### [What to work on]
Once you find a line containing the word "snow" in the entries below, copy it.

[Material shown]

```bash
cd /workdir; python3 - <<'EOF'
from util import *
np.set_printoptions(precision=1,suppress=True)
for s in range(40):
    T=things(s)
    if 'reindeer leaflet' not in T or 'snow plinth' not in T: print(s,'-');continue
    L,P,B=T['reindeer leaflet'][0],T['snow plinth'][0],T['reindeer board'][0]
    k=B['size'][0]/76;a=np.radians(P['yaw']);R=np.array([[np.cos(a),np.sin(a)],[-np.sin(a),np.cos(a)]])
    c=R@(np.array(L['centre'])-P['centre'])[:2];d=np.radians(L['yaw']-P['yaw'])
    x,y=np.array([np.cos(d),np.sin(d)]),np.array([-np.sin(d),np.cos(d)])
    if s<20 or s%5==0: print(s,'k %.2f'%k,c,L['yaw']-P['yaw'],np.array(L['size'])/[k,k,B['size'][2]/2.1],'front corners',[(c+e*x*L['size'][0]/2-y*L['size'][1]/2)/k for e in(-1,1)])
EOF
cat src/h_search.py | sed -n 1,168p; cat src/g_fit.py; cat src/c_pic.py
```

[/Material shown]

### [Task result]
    if 'reindeer leaflet' not in T or 'snow plinth' not in T: print(s,'-');continue
    L,P,B=T['reindeer leaflet'][0],T['snow plinth'][0],T['reindeer board'][0]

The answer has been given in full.